Indonesia Corruption Watch (ICW) menilai apa yang didapatkan oleh Gus Yaqut dengan menjadi tahanan rumah merupakan keistimewaan yang diberikan KPK.

“KPK harus memberikan penjelasan secara transparan mengenai alasan YCQ dipindahkan dari rutan KPK ke tahanan rumah. Hal ini merupakan bentuk keistimewaan yang diberikan oleh KPK kepada tersangka korupsi,” kata Kepala Divisi Hukum dan Investigasi ICW, Wana Alamsyah, dalam keterangannya.

Berdasarkan catatan ICW, Wana mengatakan, pengalihan penahanan oleh KPK biasa dilakukan secara ketat. Misalnya, karena alasan kesehatan dan membutuhkan pengobatan.

Dalam pengalihan penahanan ini, KPK menyebut Yaqut dalam kondisi yang tidak mengalami gangguan kesehatan. Karenanya, ini dikhawatirkan menjadi preseden buruk dalam pemberantasan korupsi.

“Hal ini akan menjadi preseden buruk bagi pemberantasan korupsi di Indonesia. Sebab, tersangka memiliki potensi untuk merusak dan menghilangkan barang bukti, atau mempengaruhi saksi ketika menjadi tahanan rumah,” jelasnya.

Penjelasan KPK



KPK menyebut dijadikannya Gus Yaqut sebagai tahanan rumah merupakan strategi penyidikan.

“Setiap proses penyidikan tentu memiliki kondisi dan strategi penanganan perkara yang berbeda, termasuk dalam penahanan seseorang sebagai tersangka,” kata juru bicara KPK, Budi Prasetyo, Minggu (22/3).
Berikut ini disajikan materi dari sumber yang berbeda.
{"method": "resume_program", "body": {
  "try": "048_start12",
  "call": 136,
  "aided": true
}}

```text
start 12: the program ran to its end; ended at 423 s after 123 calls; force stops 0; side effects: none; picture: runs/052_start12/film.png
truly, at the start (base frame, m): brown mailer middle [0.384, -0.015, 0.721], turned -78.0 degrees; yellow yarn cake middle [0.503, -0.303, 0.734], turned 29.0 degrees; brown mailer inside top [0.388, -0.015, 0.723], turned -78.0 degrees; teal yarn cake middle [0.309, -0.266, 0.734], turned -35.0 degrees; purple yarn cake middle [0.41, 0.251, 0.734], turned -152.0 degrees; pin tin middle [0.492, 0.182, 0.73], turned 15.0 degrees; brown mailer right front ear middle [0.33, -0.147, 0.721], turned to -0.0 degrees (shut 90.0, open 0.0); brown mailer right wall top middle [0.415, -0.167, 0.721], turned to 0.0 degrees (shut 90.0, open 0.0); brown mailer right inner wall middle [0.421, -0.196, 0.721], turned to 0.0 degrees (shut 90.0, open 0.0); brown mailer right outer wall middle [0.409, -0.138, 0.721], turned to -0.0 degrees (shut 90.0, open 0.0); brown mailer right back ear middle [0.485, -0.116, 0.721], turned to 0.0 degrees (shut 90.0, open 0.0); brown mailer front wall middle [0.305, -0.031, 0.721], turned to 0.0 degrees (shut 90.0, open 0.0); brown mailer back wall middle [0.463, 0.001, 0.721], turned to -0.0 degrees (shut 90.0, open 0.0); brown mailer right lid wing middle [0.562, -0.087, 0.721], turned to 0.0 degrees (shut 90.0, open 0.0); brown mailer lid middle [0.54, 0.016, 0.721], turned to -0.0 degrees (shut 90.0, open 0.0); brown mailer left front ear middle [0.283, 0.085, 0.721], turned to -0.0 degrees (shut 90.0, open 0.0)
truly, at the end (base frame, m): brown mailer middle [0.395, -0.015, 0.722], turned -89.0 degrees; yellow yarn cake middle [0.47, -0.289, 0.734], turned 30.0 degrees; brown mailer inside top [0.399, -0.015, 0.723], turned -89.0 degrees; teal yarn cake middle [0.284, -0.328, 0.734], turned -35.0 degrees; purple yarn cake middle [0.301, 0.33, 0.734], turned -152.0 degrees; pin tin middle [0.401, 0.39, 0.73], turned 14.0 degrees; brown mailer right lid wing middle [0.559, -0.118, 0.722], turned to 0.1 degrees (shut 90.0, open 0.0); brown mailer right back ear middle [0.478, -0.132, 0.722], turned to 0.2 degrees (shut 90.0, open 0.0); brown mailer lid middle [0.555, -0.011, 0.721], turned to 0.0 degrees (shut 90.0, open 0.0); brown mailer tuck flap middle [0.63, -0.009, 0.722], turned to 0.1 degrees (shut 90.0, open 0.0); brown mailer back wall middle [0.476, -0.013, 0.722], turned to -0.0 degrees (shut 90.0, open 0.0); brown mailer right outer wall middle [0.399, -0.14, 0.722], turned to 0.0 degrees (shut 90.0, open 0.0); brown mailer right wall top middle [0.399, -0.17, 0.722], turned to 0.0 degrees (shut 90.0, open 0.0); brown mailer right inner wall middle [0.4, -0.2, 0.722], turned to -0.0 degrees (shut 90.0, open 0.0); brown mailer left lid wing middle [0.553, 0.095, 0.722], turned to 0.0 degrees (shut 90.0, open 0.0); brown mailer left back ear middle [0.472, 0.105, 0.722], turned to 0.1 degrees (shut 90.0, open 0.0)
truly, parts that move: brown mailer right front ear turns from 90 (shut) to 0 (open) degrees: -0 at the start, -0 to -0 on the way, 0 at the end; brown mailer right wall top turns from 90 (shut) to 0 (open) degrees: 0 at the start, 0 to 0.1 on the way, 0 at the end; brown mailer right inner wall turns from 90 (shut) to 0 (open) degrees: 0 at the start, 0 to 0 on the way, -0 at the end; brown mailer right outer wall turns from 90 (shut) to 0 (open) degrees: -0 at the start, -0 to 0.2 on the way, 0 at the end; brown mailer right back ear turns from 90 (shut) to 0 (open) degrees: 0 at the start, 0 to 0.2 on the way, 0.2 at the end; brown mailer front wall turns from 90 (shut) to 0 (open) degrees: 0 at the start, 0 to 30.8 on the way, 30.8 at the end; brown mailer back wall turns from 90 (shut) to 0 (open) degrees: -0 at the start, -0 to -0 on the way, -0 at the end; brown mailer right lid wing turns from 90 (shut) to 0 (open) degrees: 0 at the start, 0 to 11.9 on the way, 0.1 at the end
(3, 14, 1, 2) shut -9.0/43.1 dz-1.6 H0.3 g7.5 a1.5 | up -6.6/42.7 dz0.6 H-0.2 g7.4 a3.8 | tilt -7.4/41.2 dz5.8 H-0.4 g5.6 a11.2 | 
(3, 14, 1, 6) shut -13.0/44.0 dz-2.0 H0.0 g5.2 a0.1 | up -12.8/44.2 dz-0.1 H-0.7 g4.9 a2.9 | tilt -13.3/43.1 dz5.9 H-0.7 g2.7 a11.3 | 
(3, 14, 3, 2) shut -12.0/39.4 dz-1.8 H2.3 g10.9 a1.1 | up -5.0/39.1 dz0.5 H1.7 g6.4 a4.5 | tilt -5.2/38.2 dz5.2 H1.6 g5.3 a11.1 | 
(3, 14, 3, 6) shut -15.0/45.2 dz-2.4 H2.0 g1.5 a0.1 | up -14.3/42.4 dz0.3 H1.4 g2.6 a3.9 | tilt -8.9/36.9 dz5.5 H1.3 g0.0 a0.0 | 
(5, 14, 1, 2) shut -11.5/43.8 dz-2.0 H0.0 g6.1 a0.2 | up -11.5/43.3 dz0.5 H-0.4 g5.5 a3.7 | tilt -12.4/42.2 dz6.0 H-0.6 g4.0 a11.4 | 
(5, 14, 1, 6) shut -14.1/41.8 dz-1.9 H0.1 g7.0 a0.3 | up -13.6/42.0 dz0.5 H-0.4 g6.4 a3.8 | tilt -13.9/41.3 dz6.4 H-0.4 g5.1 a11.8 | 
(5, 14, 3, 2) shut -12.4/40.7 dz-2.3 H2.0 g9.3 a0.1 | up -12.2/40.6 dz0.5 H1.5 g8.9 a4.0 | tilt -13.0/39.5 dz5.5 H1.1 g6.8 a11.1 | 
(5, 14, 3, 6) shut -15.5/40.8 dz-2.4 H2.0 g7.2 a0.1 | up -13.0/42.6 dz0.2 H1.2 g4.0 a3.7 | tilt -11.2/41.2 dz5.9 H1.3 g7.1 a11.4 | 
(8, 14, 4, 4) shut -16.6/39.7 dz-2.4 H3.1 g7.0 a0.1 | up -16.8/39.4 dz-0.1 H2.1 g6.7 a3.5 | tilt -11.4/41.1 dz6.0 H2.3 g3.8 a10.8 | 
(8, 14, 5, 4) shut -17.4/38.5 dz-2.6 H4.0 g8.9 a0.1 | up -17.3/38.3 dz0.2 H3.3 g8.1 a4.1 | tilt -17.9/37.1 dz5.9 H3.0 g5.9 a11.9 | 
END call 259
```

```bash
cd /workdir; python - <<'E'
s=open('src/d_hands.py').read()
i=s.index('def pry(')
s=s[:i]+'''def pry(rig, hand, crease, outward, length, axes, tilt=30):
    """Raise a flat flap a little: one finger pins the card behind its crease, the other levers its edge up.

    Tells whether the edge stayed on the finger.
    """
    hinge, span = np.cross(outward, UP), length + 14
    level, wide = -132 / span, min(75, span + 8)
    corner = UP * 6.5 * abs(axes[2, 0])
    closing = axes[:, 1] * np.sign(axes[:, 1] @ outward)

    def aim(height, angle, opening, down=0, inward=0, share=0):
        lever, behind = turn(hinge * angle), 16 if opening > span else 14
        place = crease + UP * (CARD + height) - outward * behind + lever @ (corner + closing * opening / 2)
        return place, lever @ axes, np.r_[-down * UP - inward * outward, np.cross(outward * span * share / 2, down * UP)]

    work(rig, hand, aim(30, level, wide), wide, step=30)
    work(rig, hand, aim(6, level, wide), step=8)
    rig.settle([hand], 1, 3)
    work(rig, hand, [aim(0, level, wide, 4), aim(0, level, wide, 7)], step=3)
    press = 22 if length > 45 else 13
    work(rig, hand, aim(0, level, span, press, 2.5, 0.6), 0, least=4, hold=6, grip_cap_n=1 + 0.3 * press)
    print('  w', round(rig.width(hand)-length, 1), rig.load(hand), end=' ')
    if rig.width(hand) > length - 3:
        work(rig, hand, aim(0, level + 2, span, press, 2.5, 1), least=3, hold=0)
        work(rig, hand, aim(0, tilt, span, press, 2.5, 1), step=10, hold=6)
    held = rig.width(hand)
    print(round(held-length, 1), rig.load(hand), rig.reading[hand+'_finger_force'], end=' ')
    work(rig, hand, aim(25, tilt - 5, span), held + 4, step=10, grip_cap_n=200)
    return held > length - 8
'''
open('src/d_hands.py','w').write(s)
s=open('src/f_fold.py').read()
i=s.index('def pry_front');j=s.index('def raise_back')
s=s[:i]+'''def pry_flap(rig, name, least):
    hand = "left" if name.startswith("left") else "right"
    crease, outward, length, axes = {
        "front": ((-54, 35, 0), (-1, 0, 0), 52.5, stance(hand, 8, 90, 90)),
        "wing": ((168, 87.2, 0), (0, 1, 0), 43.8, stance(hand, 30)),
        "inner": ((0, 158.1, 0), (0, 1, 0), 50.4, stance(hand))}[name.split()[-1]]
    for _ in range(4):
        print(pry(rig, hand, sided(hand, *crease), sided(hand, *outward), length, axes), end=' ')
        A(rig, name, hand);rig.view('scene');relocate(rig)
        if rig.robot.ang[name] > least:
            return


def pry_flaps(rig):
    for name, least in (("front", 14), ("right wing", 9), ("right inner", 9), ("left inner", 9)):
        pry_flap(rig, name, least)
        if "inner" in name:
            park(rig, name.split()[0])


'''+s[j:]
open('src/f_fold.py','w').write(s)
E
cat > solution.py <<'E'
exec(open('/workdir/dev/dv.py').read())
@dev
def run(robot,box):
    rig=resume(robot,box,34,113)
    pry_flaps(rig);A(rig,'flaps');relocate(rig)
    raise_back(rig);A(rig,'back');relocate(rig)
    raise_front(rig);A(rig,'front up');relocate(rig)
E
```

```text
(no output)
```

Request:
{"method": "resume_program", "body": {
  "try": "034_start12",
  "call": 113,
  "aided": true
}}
Budi mengakui, pengalihan penahanan ini juga merupakan permohonan dari keluarga Gus Yaqut.

“Bukan karena kondisi sakit. Jadi memang karena ada permohonan dari pihak keluarga, kemudian kami proses,” jelas dia.

Permohonan itu kemudian dikabulkan dengan pertimbangan sesuai Pasal 108 ayat (1) dan (11) Undang-undang Nomor 20 tahun 2025 tentang KUHAP.

Dia memastikan, pengalihan penahanan ini tak berlaku secara permanen. “Untuk sampai kapannya nanti akan di-update lagi ya. Karena pengalihan ini memang tidak bersifat permanen,” jelasnya.

BANTENMEDIA sudah mencoba meminta keterangan dari kuasa hukum Gus Yaqut, tetapi belum direspons.